Amener l’Etat du Sénégal à autoriser l’administration de produits contraceptifs tels que le DMPA-SC dans les pharmacies privées. C’est là le projet partagé, ce jeudi, avec la presse-santé par l’ONG Action Et Développement (AcDev) qui le porte depuis huit mois, maintenant.
Mais un obstacle majeur se dresse devant elle. Car, bien que les pharmaciens soient formés dans l’administration des injections, la loi ne leur permet pas d’en administrer.
« Le Ministère de la santé doit aider à faire en sorte que dans les pharmacies privées les pharmaciens et employés de pharmacies aient le droit d’administrer le DMPA-SC y compris l’initiation des clientes à l’auto-injection », a plaidé Momar Talla Seck, responsable du projet de plaidoyer règlementaire pour l’extension de l’offre de services du DMPA-SC dans les pharmacies privées du Sénégal.
Le DMPA est un contraceptif progestatif courant qui signifie « dépôt médroxyprogestérone acétate » (en anglais), et « acétate de médroxyprogestérone dépôt » (en français). Il existe en deux modes d’administration : Intramusculaire et sous cutané.
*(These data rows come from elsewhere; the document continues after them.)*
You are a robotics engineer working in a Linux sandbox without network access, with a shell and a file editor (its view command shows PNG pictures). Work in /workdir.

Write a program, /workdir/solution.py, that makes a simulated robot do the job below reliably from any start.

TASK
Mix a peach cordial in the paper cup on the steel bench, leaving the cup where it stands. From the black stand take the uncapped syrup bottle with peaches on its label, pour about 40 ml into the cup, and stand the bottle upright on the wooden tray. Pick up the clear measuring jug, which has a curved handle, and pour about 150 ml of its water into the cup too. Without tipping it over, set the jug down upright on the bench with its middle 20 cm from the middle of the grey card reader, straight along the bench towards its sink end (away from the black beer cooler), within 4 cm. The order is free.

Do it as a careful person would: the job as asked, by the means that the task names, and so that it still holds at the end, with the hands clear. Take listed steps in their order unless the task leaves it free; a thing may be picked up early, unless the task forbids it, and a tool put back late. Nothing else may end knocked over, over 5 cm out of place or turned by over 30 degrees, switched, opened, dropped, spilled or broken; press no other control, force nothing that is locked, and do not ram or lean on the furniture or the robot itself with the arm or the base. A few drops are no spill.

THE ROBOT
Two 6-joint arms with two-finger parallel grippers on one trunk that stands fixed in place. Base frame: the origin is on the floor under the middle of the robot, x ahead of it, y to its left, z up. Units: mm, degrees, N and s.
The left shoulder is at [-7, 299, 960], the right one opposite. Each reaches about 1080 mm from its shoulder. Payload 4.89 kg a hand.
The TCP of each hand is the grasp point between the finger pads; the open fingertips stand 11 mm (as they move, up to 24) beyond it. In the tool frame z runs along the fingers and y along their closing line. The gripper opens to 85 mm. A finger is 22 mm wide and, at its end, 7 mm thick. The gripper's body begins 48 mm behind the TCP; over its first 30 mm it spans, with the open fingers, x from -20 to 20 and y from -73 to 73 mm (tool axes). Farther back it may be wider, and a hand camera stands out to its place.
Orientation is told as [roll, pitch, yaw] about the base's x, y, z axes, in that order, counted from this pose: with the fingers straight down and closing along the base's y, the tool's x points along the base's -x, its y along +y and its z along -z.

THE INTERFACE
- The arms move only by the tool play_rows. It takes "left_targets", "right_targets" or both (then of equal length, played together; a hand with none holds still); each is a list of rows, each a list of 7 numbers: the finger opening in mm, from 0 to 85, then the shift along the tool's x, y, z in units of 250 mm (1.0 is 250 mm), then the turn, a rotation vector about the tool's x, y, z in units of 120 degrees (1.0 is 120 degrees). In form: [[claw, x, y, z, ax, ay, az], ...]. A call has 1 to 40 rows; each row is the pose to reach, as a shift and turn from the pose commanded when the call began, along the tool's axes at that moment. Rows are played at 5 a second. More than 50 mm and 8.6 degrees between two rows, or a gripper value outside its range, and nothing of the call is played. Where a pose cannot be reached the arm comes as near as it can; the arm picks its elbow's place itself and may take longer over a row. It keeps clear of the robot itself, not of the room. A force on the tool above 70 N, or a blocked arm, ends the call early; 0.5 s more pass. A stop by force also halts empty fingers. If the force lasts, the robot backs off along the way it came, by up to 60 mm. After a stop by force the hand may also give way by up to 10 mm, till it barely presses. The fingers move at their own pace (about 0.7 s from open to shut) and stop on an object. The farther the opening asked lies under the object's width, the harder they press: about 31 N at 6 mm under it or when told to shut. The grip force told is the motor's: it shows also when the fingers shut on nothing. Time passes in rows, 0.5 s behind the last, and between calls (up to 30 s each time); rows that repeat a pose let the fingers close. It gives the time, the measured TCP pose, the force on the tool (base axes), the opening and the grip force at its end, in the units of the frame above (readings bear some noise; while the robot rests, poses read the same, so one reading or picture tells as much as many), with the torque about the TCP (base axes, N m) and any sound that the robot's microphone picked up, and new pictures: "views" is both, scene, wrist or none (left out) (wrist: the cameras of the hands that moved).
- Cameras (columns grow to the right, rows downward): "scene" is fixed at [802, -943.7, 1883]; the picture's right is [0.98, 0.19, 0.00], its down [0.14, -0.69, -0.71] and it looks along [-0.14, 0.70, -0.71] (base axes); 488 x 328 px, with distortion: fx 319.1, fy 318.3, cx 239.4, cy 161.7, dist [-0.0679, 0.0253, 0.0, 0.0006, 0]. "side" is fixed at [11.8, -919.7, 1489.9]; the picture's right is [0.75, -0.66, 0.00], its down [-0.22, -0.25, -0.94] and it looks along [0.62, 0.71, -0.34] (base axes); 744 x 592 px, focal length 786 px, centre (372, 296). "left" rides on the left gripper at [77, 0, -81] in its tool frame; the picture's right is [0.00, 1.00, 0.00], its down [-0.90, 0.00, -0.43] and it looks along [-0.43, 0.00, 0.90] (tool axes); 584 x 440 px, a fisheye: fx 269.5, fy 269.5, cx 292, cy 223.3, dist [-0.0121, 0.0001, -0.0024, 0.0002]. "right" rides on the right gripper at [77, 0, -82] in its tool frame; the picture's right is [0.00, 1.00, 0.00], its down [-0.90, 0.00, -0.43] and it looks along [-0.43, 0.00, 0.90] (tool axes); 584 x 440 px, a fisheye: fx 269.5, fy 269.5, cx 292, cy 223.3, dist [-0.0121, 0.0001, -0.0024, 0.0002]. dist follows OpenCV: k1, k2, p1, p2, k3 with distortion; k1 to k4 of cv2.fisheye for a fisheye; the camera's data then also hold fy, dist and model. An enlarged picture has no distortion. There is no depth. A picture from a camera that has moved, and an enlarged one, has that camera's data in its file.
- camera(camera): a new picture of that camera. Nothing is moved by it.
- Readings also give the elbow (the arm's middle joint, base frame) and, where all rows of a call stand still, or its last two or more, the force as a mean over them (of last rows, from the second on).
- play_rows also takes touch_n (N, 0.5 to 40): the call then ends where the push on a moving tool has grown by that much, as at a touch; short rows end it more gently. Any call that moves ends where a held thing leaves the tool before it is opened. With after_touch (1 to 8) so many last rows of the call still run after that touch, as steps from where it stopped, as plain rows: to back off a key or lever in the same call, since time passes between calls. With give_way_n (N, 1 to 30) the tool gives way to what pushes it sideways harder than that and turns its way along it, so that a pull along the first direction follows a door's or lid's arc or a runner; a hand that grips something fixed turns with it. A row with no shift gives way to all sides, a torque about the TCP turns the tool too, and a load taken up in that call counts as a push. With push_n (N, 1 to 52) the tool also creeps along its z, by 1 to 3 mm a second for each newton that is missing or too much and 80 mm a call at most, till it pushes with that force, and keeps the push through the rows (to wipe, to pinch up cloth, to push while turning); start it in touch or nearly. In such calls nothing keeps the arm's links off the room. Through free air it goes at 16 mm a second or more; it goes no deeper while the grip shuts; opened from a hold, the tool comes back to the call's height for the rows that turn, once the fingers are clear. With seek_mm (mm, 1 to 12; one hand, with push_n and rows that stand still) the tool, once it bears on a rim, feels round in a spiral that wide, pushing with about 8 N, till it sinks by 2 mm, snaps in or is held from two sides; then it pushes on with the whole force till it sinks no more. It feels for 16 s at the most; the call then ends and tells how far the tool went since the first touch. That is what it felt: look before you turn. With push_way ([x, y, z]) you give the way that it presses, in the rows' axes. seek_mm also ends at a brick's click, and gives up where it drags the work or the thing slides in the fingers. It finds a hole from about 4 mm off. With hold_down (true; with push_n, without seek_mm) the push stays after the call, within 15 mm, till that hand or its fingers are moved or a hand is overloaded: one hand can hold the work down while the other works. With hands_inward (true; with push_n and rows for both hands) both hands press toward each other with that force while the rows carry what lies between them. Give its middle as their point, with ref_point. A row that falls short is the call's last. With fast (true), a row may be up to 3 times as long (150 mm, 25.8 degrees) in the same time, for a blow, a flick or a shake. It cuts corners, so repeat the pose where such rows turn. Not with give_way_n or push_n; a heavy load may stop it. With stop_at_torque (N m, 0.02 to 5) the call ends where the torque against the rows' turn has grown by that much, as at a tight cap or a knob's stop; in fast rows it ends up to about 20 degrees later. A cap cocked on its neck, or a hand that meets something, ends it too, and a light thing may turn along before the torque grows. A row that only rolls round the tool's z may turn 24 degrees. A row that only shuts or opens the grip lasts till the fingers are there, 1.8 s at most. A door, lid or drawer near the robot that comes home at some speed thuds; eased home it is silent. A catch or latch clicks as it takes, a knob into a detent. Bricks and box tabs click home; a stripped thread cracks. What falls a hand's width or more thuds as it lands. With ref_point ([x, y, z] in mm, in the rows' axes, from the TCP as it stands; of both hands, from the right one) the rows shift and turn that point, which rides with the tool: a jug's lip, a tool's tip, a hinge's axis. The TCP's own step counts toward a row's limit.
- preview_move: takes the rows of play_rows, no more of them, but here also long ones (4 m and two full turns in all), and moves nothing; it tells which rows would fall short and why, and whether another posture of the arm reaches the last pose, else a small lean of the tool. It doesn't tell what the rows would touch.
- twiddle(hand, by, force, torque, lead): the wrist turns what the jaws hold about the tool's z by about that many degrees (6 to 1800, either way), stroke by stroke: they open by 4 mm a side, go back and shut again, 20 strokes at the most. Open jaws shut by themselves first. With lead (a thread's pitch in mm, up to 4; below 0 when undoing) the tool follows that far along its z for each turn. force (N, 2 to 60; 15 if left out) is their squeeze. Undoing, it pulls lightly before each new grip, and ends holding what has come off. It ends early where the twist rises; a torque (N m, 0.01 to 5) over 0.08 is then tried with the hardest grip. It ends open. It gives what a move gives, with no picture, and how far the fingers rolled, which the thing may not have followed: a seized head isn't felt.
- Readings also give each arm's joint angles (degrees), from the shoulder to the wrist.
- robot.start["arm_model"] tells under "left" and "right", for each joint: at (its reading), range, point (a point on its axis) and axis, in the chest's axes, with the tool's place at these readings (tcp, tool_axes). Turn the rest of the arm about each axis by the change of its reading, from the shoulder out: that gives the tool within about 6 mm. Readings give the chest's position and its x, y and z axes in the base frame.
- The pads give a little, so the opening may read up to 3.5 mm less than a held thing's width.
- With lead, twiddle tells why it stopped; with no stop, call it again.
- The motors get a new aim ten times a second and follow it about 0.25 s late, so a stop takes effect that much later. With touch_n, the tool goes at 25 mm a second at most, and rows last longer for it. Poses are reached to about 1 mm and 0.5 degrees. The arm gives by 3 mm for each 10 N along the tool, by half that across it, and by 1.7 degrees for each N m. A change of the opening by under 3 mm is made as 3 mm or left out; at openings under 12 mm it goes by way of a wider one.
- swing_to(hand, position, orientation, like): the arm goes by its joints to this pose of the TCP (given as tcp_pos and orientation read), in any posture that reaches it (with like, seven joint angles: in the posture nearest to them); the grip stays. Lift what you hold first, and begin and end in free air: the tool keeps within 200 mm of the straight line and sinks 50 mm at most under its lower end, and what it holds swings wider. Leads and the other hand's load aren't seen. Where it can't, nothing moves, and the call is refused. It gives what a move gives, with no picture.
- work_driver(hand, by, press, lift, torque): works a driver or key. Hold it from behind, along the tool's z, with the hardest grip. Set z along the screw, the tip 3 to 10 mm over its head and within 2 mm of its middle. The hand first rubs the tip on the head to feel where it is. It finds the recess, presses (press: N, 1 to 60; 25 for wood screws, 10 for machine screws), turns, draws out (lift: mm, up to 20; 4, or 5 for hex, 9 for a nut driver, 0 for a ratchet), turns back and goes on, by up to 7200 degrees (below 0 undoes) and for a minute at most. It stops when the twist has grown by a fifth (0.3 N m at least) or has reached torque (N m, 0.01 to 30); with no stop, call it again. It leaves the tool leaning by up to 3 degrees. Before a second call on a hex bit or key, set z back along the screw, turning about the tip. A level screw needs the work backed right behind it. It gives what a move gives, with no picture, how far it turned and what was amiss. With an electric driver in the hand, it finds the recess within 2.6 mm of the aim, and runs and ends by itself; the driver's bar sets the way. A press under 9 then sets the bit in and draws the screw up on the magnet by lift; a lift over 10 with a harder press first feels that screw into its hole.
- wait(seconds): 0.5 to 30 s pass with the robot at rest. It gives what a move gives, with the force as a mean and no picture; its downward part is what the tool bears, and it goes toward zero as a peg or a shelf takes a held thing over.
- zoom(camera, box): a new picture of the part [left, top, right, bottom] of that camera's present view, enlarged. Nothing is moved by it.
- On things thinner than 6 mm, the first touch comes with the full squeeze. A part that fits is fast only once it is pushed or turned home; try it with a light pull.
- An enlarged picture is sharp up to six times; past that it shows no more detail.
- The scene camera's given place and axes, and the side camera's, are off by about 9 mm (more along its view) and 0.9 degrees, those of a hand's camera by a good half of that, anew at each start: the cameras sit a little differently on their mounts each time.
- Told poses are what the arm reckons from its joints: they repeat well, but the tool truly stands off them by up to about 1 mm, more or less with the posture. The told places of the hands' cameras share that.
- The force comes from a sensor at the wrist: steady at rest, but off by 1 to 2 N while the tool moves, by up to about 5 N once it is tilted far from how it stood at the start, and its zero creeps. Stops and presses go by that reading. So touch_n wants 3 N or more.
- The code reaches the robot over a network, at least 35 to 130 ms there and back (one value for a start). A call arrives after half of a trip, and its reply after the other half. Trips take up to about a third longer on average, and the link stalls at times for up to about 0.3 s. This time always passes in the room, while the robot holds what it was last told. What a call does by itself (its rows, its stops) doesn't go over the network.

Ce nouvel injectable a permis de mettre en évidence son potentiel à attirer de nouvelles utilisatrices de la planification familiale et à donner aux femmes plus d’autonomie et de contrôle sur leurs décisions de planification familiale.
Des pays africains comme la Côte d’Ivoire, la Zambie, le Nigeria, le Niger etc. tirent grand bien dans l’offre des méthodes contraceptives dans les pharmacies et dans les dépôts de vente de médicaments parce que reconnue comme une intervention à haut impact prometteuse et implémentée.
Au Sénégal, il est déjà offert par les prestataires dans les structures publiques d’offre de services, dans certaines cliniques privées et les cliniques privées des ONG AcDev, ASBEF, MSI, etc. et également au niveau communautaire dans les cases de santé. Il n’est aussi distribué dans les pharmacies privées (officines) que pour la vente uniquement.
« L’injection de ces produits, ce n’est pas compliqué, c’est comme quand on utilise l’insuline. On ne peut pas comprendre qu’on puisse autoriser les Agents de santé communautaire (ASC) à faire ce genre de prestation, et qu’on l’interdise aux pharmaciens qui, en 4ème année d’études, ont acquis des connaissances en soins infirmiers. C’est une aberration », a regretté M. Seck.
L’objectif d’AcDev à travers ce projet est de contribuer à l’augmentation du taux de prévalence contraceptive au Sénégal qui se situe actuellement à 26%.
L’Enquête démographique et de santé EDS-2019 au Sénégal révèle que les pharmacies constituent la première source d’approvisionnement en contraceptifs modernes au sein du secteur privé de la santé.
L’offre d’injectables aux clientes de PF volontaire par les pharmacies privées est inscrite au rang des interventions à haut impact sur la planification familiale (PF), afin d’atteindre l’objectif de 46% de taux de prévalence contraceptive (TPC) en 2026 et de réduire les besoins non satisfaits de 25,2% à 10%. Tout ceci, dans le but de baisser la mortalité maternelle et d’accélérer la transition démographique pour un Sénégal émergent en 2035, relève M. Seck.
L’impossibilité d’être sous contraception et son corolaire de malheurs
Sur 1,9 milliard de femmes en âge de procréer (15-49 ans) dans le monde, 1,1 milliard ont besoin de planification familiale ; parmi celles-ci, 842 millions utilisent des méthodes de contraception, et 270 millions n’ont pas accès à la contraception dont elles ont besoin, souligne un rapport de l’Organisation mondiale de la santé, publié en 2019.
Pourtant, 214 millions de femmes et de filles ont un besoin de contraception non satisfait, ce qui signifie qu’elles veulent éviter ou retarder une grossesse mais n’utilisent aucune méthode contraceptive.
Selon la même source, ce besoin non satisfait entraîne 111 millions de grossesses non désirées chaque année, ce qui représente 49 % de toutes les grossesses dans les pays à revenu faible et intermédiaire (PRFI).
Ainsi en Afrique, 24 % de personnes n’ont pas accès à la planification familiale. Plus de 100 000 femmes en Afrique de l’Ouest et du Centre meurent chaque année des causes liées à la grossesse évitable, plus que dans toute autre région du monde, ajoute au même moment une étude de l’UNFPA.